Congress is now split down the aisle regarding workers’ rights to sue an employer for exposing them to the COVID-19 virus, and a company’s freedom from liability in such cases. Both parties are taking a hardline on the issue, threatening a legislative stalemate as many Americans head back to work amid a prevailing pandemic.

Widespread Lawsuits

The country has seen a surge in wrongful-death lawsuits against businesses accused of not following proper safety protocol. In one case, the family of a deceased Walmart employee who died after contracting the novel coronavirus at work has sued the retail giant on the grounds that Walmart management failed to inform employees that one of their colleagues had tested positive for COVID-19.

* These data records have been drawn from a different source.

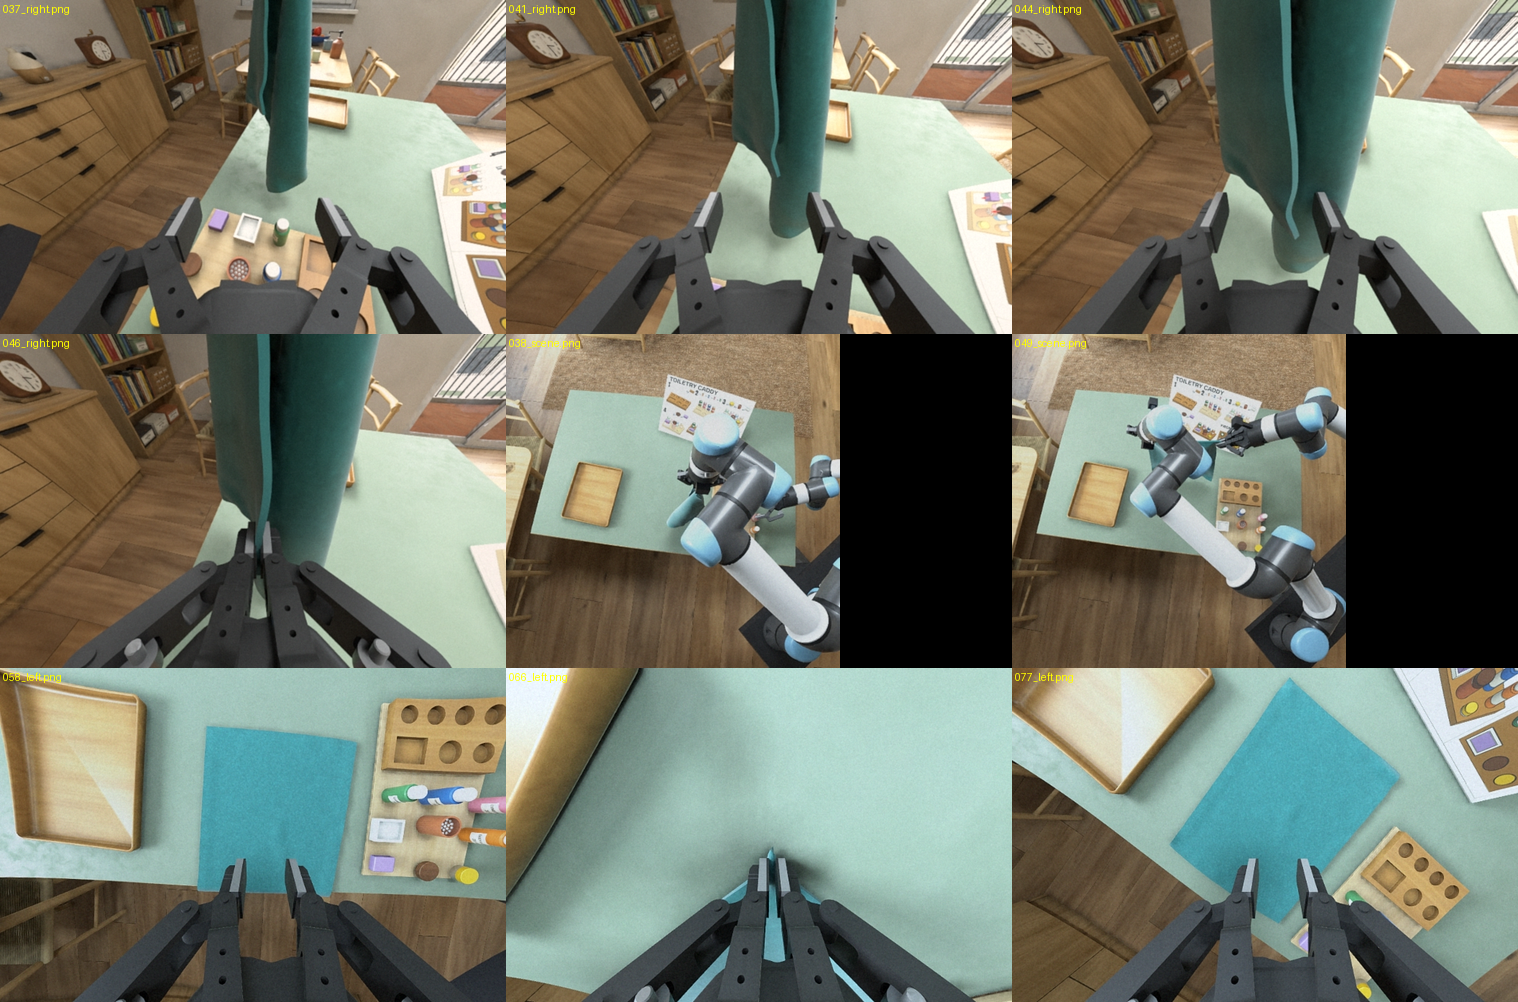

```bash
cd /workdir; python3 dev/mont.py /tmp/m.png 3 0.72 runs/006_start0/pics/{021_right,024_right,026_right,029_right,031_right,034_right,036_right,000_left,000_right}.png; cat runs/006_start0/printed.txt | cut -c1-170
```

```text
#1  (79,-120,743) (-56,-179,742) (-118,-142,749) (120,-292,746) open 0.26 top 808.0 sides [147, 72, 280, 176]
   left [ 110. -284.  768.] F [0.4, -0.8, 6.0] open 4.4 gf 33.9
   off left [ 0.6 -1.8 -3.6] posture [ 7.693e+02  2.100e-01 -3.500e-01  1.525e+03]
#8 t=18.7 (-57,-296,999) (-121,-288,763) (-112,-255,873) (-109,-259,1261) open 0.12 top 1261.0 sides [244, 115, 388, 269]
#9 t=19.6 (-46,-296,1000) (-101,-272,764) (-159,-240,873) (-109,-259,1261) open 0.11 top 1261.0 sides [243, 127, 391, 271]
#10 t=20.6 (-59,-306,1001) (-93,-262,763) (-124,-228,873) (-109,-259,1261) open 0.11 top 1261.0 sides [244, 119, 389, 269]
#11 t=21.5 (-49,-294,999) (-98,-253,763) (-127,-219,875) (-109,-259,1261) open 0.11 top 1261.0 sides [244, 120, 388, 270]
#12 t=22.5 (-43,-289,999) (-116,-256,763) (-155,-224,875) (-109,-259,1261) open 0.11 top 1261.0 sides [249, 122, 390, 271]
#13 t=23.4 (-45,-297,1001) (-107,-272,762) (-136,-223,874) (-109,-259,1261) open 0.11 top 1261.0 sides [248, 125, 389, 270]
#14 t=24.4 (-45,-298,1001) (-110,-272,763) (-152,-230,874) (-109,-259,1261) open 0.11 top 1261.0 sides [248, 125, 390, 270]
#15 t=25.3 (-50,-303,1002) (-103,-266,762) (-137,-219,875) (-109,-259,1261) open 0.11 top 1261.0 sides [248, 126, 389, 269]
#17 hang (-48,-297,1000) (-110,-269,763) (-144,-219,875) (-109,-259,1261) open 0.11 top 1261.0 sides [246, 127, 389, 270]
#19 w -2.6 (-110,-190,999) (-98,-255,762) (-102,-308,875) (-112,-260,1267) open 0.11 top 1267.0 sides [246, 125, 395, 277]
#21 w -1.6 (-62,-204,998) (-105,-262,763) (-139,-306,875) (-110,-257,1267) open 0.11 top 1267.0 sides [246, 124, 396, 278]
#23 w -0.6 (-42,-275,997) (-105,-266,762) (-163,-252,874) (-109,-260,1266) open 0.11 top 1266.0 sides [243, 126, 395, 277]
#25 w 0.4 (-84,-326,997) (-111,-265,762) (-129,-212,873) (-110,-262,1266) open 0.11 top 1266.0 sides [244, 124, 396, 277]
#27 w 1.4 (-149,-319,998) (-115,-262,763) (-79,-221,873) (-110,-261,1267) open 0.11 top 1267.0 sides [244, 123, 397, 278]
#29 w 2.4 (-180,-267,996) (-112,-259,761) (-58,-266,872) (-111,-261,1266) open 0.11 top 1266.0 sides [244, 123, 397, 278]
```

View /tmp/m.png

Such alleged negligence, compounded by a failure to offer adequate space for physical distancing, personal protective equipment, and necessary sanitization, has brought new legal vulnerability to businesses attempting a partial reopening.

Corporate Protections

Republicans are pushing for legislation that will protect businesses from lawsuits as a means of restarting the economy. GOP senators hope that if workers are barred from suing their employers for exposing them to the virus on the job, more businesses would be willing to reopen.

Senate Majority Leader Mitch McConnell (R-KY) has announced that Republicans will not vote for a stimulus package if it doesn’t include such provisions. He called corporate protection a “red line” and said that failure to pass this law would lead to “years of endless lawsuits.”

Public Safety Concerns

On the other side of the aisle, Senate Democrats are taking a hardline against the proposed corporate protections. Sen. Richard Blumenthal (D-CT) has dismissed the Republican effort as part of a years-long effort to protect corporations at all costs. “Providing some kind of blanket immunity shield is an idea that’s the result of the majority leader’s imaginary boogeyman of a flood of lawsuits, a parade of horribles that is a political ploy,” he said Friday.

Instead of protecting large businesses, Blumenthal favors preserving the rights of workers to receive legal recompense should they be compelled to come into work and fall ill from COVID-19 as a result.

House Democrats have stated that they will not vote for any legislation that weakens employee rights. House Speaker Nancy Pelosi (D-CA) said of the matter, “I don’t think that at this time, with coronavirus, that there’s any interest in having any less protection for our workers.”

Matter of Priorities

Senator John Cornyn (R-TX) has insisted that corporate liability protections would not be a cure-all, and that it would make exceptions for gross negligence. He told The Washington Post that GOP lawmakers are also considering protections for makers of protective gear.

Still, those who oppose the liability protections warn that the law would reward businesses who disregard the safety of their employees by sending them back to work before conditions are safe.

At the end of the day, the debate over the issue reduces to a debate over national priorities: Should we do what we can to rehabilitate the economy at the risk of putting people in harm’s way? Or should we protect people from the virus at the risk of deeper harm to the economy?